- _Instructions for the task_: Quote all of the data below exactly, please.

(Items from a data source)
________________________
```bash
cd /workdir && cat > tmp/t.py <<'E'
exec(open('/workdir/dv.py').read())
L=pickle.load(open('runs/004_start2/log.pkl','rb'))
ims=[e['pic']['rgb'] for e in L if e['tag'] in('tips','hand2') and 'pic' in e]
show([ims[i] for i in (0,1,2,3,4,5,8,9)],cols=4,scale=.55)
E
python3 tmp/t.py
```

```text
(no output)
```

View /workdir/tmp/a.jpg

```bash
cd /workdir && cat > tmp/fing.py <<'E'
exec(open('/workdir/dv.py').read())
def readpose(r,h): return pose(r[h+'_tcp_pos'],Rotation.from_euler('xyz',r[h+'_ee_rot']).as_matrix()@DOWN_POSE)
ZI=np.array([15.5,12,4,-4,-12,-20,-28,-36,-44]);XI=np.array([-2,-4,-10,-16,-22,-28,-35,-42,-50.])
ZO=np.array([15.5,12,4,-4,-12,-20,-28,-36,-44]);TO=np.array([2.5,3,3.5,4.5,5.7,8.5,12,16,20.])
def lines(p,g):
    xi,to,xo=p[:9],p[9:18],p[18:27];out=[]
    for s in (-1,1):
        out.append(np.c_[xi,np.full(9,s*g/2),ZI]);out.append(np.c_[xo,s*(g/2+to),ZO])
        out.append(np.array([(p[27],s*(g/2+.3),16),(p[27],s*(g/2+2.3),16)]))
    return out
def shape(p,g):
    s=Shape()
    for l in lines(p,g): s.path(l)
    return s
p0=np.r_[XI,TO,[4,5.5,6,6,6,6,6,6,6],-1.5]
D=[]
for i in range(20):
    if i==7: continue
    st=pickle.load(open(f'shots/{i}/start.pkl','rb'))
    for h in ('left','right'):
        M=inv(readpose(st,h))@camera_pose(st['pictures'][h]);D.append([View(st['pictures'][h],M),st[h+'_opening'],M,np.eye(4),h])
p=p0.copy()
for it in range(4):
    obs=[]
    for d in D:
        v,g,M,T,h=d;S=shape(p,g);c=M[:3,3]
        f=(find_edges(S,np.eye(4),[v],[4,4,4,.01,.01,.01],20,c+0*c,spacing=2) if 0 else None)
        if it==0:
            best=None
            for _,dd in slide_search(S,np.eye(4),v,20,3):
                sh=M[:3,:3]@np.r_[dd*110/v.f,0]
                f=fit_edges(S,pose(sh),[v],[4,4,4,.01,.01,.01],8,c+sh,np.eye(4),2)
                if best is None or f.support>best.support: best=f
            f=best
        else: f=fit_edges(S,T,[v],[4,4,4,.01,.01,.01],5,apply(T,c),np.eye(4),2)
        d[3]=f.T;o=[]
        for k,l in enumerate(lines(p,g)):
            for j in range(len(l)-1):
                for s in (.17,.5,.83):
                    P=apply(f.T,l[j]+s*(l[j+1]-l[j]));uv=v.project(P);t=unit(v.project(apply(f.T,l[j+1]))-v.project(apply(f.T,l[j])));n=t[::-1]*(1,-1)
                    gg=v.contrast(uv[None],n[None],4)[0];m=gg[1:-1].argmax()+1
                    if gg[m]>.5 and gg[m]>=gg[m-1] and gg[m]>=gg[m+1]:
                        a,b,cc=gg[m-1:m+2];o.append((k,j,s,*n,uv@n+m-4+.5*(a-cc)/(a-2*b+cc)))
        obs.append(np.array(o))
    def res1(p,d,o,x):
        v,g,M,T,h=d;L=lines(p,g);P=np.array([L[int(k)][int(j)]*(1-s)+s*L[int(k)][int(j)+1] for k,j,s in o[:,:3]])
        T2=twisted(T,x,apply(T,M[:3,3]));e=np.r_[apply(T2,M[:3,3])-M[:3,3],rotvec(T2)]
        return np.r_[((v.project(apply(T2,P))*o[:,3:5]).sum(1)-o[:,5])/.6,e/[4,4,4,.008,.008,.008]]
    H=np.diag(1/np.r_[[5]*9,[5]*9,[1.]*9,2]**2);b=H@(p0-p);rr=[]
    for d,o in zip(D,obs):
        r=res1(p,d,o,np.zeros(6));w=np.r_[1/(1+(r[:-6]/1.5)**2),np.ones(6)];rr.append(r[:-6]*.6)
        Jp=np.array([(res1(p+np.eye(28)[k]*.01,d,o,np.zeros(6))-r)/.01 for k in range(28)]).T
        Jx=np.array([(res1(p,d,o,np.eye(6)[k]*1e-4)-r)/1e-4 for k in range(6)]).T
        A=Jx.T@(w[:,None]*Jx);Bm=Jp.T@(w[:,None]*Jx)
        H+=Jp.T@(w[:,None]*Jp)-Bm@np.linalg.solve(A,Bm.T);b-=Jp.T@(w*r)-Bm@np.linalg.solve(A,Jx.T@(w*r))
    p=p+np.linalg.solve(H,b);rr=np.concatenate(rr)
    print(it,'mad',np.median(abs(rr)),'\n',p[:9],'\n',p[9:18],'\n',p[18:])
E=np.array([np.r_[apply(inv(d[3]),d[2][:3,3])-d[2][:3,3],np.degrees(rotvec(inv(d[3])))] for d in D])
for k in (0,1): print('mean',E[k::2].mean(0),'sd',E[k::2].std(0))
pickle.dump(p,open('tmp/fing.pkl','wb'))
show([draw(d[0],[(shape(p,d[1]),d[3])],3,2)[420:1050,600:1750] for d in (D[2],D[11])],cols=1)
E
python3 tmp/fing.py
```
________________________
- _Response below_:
```bash
cd /workdir && cat > tmp/t.py <<'E'
exec(open('/workdir/dv.py').read())
L=pickle.load(open('runs/004_start2/log.pkl','rb'))
ims=[e['pic']['rgb'] for e in L if e['tag'] in('tips','hand2') and 'pic' in e]
show([ims[i] for i in (0,1,2,3,4,5,8,9)],cols=4,scale=.55)
E
python3 tmp/t.py
```

```text
(no output)
```

View /workdir/tmp/a.jpg

```bash
cd /workdir && cat > tmp/fing.py <<'E'
exec(open('/workdir/dv.py').read())
def readpose(r,h): return pose(r[h+'_tcp_pos'],Rotation.from_euler('xyz',r[h+'_ee_rot']).as_matrix()@DOWN_POSE)
ZI=np.array([15.5,12,4,-4,-12,-20,-28,-36,-44]);XI=np.array([-2,-4,-10,-16,-22,-28,-35,-42,-50.])
ZO=np.array([15.5,12,4,-4,-12,-20,-28,-36,-44]);TO=np.array([2.5,3,3.5,4.5,5.7,8.5,12,16,20.])
def lines(p,g):
    xi,to,xo=p[:9],p[9:18],p[18:27];out=[]
    for s in (-1,1):
        out.append(np.c_[xi,np.full(9,s*g/2),ZI]);out.append(np.c_[xo,s*(g/2+to),ZO])
        out.append(np.array([(p[27],s*(g/2+.3),16),(p[27],s*(g/2+2.3),16)]))
    return out
def shape(p,g):
    s=Shape()
    for l in lines(p,g): s.path(l)
    return s
p0=np.r_[XI,TO,[4,5.5,6,6,6,6,6,6,6],-1.5]
D=[]
for i in range(20):
    if i==7: continue
    st=pickle.load(open(f'shots/{i}/start.pkl','rb'))
    for h in ('left','right'):
        M=inv(readpose(st,h))@camera_pose(st['pictures'][h]);D.append([View(st['pictures'][h],M),st[h+'_opening'],M,np.eye(4),h])
p=p0.copy()
for it in range(4):
    obs=[]
    for d in D:
        v,g,M,T,h=d;S=shape(p,g);c=M[:3,3]
        f=(find_edges(S,np.eye(4),[v],[4,4,4,.01,.01,.01],20,c+0*c,spacing=2) if 0 else None)
        if it==0:
            best=None
            for _,dd in slide_search(S,np.eye(4),v,20,3):
                sh=M[:3,:3]@np.r_[dd*110/v.f,0]
                f=fit_edges(S,pose(sh),[v],[4,4,4,.01,.01,.01],8,c+sh,np.eye(4),2)
                if best is None or f.support>best.support: best=f
            f=best
        else: f=fit_edges(S,T,[v],[4,4,4,.01,.01,.01],5,apply(T,c),np.eye(4),2)
        d[3]=f.T;o=[]
        for k,l in enumerate(lines(p,g)):
            for j in range(len(l)-1):
                for s in (.17,.5,.83):
                    P=apply(f.T,l[j]+s*(l[j+1]-l[j]));uv=v.project(P);t=unit(v.project(apply(f.T,l[j+1]))-v.project(apply(f.T,l[j])));n=t[::-1]*(1,-1)
                    gg=v.contrast(uv[None],n[None],4)[0];m=gg[1:-1].argmax()+1
                    if gg[m]>.5 and gg[m]>=gg[m-1] and gg[m]>=gg[m+1]:
                        a,b,cc=gg[m-1:m+2];o.append((k,j,s,*n,uv@n+m-4+.5*(a-cc)/(a-2*b+cc)))
        obs.append(np.array(o))
    def res1(p,d,o,x):
        v,g,M,T,h=d;L=lines(p,g);P=np.array([L[int(k)][int(j)]*(1-s)+s*L[int(k)][int(j)+1] for k,j,s in o[:,:3]])
        T2=twisted(T,x,apply(T,M[:3,3]));e=np.r_[apply(T2,M[:3,3])-M[:3,3],rotvec(T2)]
        return np.r_[((v.project(apply(T2,P))*o[:,3:5]).sum(1)-o[:,5])/.6,e/[4,4,4,.008,.008,.008]]
    H=np.diag(1/np.r_[[5]*9,[5]*9,[1.]*9,2]**2);b=H@(p0-p);rr=[]
    for d,o in zip(D,obs):
        r=res1(p,d,o,np.zeros(6));w=np.r_[1/(1+(r[:-6]/1.5)**2),np.ones(6)];rr.append(r[:-6]*.6)
        Jp=np.array([(res1(p+np.eye(28)[k]*.01,d,o,np.zeros(6))-r)/.01 for k in range(28)]).T
        Jx=np.array([(res1(p,d,o,np.eye(6)[k]*1e-4)-r)/1e-4 for k in range(6)]).T
        A=Jx.T@(w[:,None]*Jx);Bm=Jp.T@(w[:,None]*Jx)
        H+=Jp.T@(w[:,None]*Jp)-Bm@np.linalg.solve(A,Bm.T);b-=Jp.T@(w*r)-Bm@np.linalg.solve(A,Jx.T@(w*r))
    p=p+np.linalg.solve(H,b);rr=np.concatenate(rr)
    print(it,'mad',np.median(abs(rr)),'\n',p[:9],'\n',p[9:18],'\n',p[18:])
E=np.array([np.r_[apply(inv(d[3]),d[2][:3,3])-d[2][:3,3],np.degrees(rotvec(inv(d[3])))] for d in D])
for k in (0,1): print('mean',E[k::2].mean(0),'sd',E[k::2].std(0))
pickle.dump(p,open('tmp/fing.pkl','wb'))
show([draw(d[0],[(shape(p,d[1]),d[3])],3,2)[420:1050,600:1750] for d in (D[2],D[11])],cols=1)
E
python3 tmp/fing.py
```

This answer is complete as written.